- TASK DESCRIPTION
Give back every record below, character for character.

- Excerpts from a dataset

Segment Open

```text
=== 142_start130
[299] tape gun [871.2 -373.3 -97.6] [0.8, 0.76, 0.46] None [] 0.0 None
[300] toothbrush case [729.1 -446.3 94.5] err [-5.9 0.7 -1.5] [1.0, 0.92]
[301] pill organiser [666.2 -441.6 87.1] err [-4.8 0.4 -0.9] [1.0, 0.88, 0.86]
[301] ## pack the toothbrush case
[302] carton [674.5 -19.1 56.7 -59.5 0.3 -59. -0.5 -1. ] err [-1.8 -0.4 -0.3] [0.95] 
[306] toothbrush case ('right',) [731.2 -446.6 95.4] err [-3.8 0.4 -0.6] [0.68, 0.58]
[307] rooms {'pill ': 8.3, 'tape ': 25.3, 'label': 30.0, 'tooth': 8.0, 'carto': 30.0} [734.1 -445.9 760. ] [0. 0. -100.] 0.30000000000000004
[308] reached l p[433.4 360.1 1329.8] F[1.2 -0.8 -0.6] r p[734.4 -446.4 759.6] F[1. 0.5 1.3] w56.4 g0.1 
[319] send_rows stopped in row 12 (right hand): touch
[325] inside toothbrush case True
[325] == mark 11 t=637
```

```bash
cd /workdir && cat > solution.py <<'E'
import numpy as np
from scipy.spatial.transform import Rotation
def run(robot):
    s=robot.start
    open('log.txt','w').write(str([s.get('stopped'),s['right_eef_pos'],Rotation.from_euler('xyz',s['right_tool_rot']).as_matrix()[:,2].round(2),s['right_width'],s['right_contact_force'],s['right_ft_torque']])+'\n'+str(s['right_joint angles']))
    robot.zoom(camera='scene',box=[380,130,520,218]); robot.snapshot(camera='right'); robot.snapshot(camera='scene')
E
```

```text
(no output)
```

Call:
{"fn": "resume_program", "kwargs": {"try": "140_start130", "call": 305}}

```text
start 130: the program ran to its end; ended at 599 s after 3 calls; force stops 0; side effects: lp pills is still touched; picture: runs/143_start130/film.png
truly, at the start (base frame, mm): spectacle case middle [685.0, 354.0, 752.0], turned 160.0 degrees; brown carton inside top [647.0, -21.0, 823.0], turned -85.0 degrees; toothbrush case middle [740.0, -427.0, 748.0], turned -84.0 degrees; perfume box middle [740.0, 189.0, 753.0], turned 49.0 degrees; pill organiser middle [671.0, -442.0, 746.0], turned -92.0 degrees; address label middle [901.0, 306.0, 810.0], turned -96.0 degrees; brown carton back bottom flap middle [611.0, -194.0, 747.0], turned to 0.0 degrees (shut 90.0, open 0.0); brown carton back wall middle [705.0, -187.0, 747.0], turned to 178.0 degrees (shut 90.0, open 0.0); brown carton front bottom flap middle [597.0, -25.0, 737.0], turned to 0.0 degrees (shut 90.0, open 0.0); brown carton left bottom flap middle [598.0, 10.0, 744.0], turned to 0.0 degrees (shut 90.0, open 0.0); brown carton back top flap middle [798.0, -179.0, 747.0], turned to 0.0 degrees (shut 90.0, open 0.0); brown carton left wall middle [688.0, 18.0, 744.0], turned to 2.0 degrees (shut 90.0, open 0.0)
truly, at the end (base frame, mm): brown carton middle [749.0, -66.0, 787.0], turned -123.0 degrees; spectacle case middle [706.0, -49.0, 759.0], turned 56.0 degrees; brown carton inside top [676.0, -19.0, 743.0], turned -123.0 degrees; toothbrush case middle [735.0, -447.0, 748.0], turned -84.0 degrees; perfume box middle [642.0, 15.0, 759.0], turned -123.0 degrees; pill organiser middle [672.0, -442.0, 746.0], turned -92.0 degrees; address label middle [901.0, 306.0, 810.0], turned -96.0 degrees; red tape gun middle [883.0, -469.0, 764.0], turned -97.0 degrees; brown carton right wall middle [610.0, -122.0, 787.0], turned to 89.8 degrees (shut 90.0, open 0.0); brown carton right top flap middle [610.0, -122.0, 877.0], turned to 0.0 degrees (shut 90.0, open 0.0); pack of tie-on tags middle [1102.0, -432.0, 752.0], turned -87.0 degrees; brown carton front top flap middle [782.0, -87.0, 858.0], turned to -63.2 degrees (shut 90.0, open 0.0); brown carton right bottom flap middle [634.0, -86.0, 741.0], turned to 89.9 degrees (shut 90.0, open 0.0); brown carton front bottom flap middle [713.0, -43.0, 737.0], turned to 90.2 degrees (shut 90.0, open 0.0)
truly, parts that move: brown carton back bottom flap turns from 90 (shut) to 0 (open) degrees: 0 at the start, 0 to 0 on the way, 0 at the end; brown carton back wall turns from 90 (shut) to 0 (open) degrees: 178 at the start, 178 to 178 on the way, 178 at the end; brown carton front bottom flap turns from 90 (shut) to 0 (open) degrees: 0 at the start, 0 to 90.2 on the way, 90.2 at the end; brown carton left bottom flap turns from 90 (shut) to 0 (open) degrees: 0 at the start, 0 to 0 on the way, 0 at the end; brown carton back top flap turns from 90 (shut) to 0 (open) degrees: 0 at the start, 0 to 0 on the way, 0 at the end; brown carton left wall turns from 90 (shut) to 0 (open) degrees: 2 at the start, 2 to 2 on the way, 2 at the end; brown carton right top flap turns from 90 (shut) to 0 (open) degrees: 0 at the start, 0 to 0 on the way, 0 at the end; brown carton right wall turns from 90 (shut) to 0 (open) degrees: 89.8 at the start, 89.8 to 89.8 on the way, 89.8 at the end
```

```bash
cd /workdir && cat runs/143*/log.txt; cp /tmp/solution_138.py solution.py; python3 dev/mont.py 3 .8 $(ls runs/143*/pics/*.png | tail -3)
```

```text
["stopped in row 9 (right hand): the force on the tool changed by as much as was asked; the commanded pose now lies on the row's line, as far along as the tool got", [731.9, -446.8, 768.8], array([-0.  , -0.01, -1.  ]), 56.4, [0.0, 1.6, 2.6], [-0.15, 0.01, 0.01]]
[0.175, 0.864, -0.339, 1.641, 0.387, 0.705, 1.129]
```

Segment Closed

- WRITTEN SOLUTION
```text
=== 142_start130
[299] tape gun [871.2 -373.3 -97.6] [0.8, 0.76, 0.46] None [] 0.0 None
[300] toothbrush case [729.1 -446.3 94.5] err [-5.9 0.7 -1.5] [1.0, 0.92]
[301] pill organiser [666.2 -441.6 87.1] err [-4.8 0.4 -0.9] [1.0, 0.88, 0.86]
[301] ## pack the toothbrush case
[302] carton [674.5 -19.1 56.7 -59.5 0.3 -59. -0.5 -1. ] err [-1.8 -0.4 -0.3] [0.95] 
[306] toothbrush case ('right',) [731.2 -446.6 95.4] err [-3.8 0.4 -0.6] [0.68, 0.58]
[307] rooms {'pill ': 8.3, 'tape ': 25.3, 'label': 30.0, 'tooth': 8.0, 'carto': 30.0} [734.1 -445.9 760. ] [0. 0. -100.] 0.30000000000000004
[308] reached l p[433.4 360.1 1329.8] F[1.2 -0.8 -0.6] r p[734.4 -446.4 759.6] F[1. 0.5 1.3] w56.4 g0.1 
[319] send_rows stopped in row 12 (right hand): touch
[325] inside toothbrush case True
[325] == mark 11 t=637
```

```bash
cd /workdir && cat > solution.py <<'E'
import numpy as np
from scipy.spatial.transform import Rotation
def run(robot):
    s=robot.start
    open('log.txt','w').write(str([s.get('stopped'),s['right_eef_pos'],Rotation.from_euler('xyz',s['right_tool_rot']).as_matrix()[:,2].round(2),s['right_width'],s['right_contact_force'],s['right_ft_torque']])+'\n'+str(s['right_joint angles']))
    robot.zoom(camera='scene',box=[380,130,520,218]); robot.snapshot(camera='right'); robot.snapshot(camera='scene')
E
```

```text
(no output)
```

Call:
{"fn": "resume_program", "kwargs": {"try": "140_start130", "call": 305}}

```text
start 130: the program ran to its end; ended at 599 s after 3 calls; force stops 0; side effects: lp pills is still touched; picture: runs/143_start130/film.png
truly, at the start (base frame, mm): spectacle case middle [685.0, 354.0, 752.0], turned 160.0 degrees; brown carton inside top [647.0, -21.0, 823.0], turned -85.0 degrees; toothbrush case middle [740.0, -427.0, 748.0], turned -84.0 degrees; perfume box middle [740.0, 189.0, 753.0], turned 49.0 degrees; pill organiser middle [671.0, -442.0, 746.0], turned -92.0 degrees; address label middle [901.0, 306.0, 810.0], turned -96.0 degrees; brown carton back bottom flap middle [611.0, -194.0, 747.0], turned to 0.0 degrees (shut 90.0, open 0.0); brown carton back wall middle [705.0, -187.0, 747.0], turned to 178.0 degrees (shut 90.0, open 0.0); brown carton front bottom flap middle [597.0, -25.0, 737.0], turned to 0.0 degrees (shut 90.0, open 0.0); brown carton left bottom flap middle [598.0, 10.0, 744.0], turned to 0.0 degrees (shut 90.0, open 0.0); brown carton back top flap middle [798.0, -179.0, 747.0], turned to 0.0 degrees (shut 90.0, open 0.0); brown carton left wall middle [688.0, 18.0, 744.0], turned to 2.0 degrees (shut 90.0, open 0.0)
truly, at the end (base frame, mm): brown carton middle [749.0, -66.0, 787.0], turned -123.0 degrees; spectacle case middle [706.0, -49.0, 759.0], turned 56.0 degrees; brown carton inside top [676.0, -19.0, 743.0], turned -123.0 degrees; toothbrush case middle [735.0, -447.0, 748.0], turned -84.0 degrees; perfume box middle [642.0, 15.0, 759.0], turned -123.0 degrees; pill organiser middle [672.0, -442.0, 746.0], turned -92.0 degrees; address label middle [901.0, 306.0, 810.0], turned -96.0 degrees; red tape gun middle [883.0, -469.0, 764.0], turned -97.0 degrees; brown carton right wall middle [610.0, -122.0, 787.0], turned to 89.8 degrees (shut 90.0, open 0.0); brown carton right top flap middle [610.0, -122.0, 877.0], turned to 0.0 degrees (shut 90.0, open 0.0); pack of tie-on tags middle [1102.0, -432.0, 752.0], turned -87.0 degrees; brown carton front top flap middle [782.0, -87.0, 858.0], turned to -63.2 degrees (shut 90.0, open 0.0); brown carton right bottom flap middle [634.0, -86.0, 741.0], turned to 89.9 degrees (shut 90.0, open 0.0); brown carton front bottom flap middle [713.0, -43.0, 737.0], turned to 90.2 degrees (shut 90.0, open 0.0)
truly, parts that move: brown carton back bottom flap turns from 90 (shut) to 0 (open) degrees: 0 at the start, 0 to 0 on the way, 0 at the end; brown carton back wall turns from 90 (shut) to 0 (open) degrees: 178 at the start, 178 to 178 on the way, 178 at the end; brown carton front bottom flap turns from 90 (shut) to 0 (open) degrees: 0 at the start, 0 to 90.2 on the way, 90.2 at the end; brown carton left bottom flap turns from 90 (shut) to 0 (open) degrees: 0 at the start, 0 to 0 on the way, 0 at the end; brown carton back top flap turns from 90 (shut) to 0 (open) degrees: 0 at the start, 0 to 0 on the way, 0 at the end; brown carton left wall turns from 90 (shut) to 0 (open) degrees: 2 at the start, 2 to 2 on the way, 2 at the end; brown carton right top flap turns from 90 (shut) to 0 (open) degrees: 0 at the start, 0 to 0 on the way, 0 at the end; brown carton right wall turns from 90 (shut) to 0 (open) degrees: 89.8 at the start, 89.8 to 89.8 on the way, 89.8 at the end
```

```bash
cd /workdir && cat runs/143*/log.txt; cp /tmp/solution_138.py solution.py; python3 dev/mont.py 3 .8 $(ls runs/143*/pics/*.png | tail -3)
```

```text
["stopped in row 9 (right hand): the force on the tool changed by as much as was asked; the commanded pose now lies on the row's line, as far along as the tool got", [731.9, -446.8, 768.8], array([-0.  , -0.01, -1.  ]), 56.4, [0.0, 1.6, 2.6], [-0.15, 0.01, 0.01]]
[0.175, 0.864, -0.339, 1.641, 0.387, 0.705, 1.129]
```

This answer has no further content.